Hay que advertir que sería letal que CDC y ERC no coincidieran en la interpretación esencial de lo que ha pasado entre el Govern y la CUP. Más allá de la competencia entre convergentes y republicanos, Junts pel Sí tiene la obligación de evitar la discordia interna y la necesidad de tomar decisiones responsables que compensen el desbarajuste que representa tener que prorrogar presupuestos. La actitud de la CUP ha tenido el efecto –me dicen– de cohesionar a los diputados de Junts pel Sí. Dicho esto, gobernar en minoría será muy complicado para el tándem Puigdemont-Junqueras, pero no será más estresante que depender de los vetos y de los caprichos de unos socios dominados por el dogmatismo, el maximalismo y la agitación. El prejuicio contra el soberanismo convergente ha sido esgrimido, no pocas veces, como disculpa del sectarismo cupero. Ahora, cuando cada uno se ha retratado, hay que recordar que sólo podrán hacer un Estado nuevo los que tengan sentido de Estado, no los que confunden la revuelta democrática con el esteticismo del no perpetuo adolescente.

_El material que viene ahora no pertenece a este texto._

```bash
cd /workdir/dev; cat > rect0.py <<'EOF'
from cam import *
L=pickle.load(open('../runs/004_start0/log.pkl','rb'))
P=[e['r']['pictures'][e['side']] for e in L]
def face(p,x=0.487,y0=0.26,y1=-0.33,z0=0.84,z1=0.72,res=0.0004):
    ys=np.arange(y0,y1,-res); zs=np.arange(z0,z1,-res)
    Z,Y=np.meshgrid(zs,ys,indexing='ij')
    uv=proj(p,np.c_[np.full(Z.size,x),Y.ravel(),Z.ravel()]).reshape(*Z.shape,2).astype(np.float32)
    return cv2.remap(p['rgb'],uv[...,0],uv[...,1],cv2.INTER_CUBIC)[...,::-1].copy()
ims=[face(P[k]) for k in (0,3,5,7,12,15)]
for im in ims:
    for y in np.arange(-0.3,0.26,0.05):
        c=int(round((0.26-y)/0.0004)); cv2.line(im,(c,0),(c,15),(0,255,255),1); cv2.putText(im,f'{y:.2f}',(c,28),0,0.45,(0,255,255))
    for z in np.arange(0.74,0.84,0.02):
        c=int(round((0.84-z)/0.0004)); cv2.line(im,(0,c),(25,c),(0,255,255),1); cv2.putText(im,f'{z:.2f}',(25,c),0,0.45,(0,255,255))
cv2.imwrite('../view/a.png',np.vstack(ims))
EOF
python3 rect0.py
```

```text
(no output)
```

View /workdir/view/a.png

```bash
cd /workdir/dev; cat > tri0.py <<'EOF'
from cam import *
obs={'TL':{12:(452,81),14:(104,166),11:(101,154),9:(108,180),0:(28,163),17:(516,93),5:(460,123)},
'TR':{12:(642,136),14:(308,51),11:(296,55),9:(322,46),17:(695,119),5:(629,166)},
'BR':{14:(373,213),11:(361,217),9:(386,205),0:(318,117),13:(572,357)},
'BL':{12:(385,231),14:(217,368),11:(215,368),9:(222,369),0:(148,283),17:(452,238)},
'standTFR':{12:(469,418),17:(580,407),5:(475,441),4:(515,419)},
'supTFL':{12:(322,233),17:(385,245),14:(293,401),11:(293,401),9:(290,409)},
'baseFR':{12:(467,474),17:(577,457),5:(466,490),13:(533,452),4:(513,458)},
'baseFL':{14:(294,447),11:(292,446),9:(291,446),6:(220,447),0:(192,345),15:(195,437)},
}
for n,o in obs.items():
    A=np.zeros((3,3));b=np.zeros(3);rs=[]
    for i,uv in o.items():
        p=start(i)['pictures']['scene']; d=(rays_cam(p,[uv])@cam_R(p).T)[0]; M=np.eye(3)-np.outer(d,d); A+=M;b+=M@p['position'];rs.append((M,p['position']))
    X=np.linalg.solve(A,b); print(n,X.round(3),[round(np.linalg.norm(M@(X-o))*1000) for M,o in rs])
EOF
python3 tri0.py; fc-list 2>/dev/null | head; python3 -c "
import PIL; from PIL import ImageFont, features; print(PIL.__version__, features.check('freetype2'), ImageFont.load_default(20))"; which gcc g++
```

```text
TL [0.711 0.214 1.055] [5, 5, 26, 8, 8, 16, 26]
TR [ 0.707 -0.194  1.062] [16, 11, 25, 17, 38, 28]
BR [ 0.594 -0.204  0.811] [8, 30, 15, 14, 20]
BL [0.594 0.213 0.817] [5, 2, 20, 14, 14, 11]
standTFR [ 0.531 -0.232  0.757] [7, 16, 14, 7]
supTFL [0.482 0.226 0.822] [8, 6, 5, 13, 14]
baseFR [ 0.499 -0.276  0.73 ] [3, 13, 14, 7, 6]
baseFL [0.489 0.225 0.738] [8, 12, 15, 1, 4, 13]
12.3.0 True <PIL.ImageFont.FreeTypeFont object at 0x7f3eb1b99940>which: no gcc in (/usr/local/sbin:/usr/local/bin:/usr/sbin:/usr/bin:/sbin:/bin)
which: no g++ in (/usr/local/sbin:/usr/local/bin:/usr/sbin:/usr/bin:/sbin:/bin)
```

Hay quien dice que la CUP se romperá en dos. No lo sé. Lo que todo el mundo sabe es que aquellos a quienes el electorado otorgó el papel de vigilantes fiables del proceso han actuado como saboteadores aplicados de este. Una ironía amarga de la que debemos extraer, como mínimo, dos lecciones. La primera tiene que ver con la facilidad con que una parte de la sociedad se siente seducida por la política del milagro y la pureza, aspecto que algún día trataremos. La segunda tiene que ver con la alegría desinformada con que ciertos ambientes soberanistas desprecian la eficacia de la maquinaria de Madrid; en este sentido, ahora notamos que los profesionales del Estado español han sabido siempre que el verdadero eslabón débil del proceso no son los moderados (contra los cuales hay querellas), sino los considerados radicales, los que se llenan la boca con “desobediencia” y “ruptura”.
Los resultados del 27-S distribuyeron las fuerzas del independentismo de manera peculiar: una calle del medio ancha pero insuficiente y una calle lateral demasiado grande. Una correlación diabólica que no ha podido superar el peso del doctrinarismo, del tacticismo y de la antipolítica presentada –¡cuidado!– como alternativa para cambiarlo todo. Puigdemont y Junqueras deberán hacer algo más que salvar los trastos.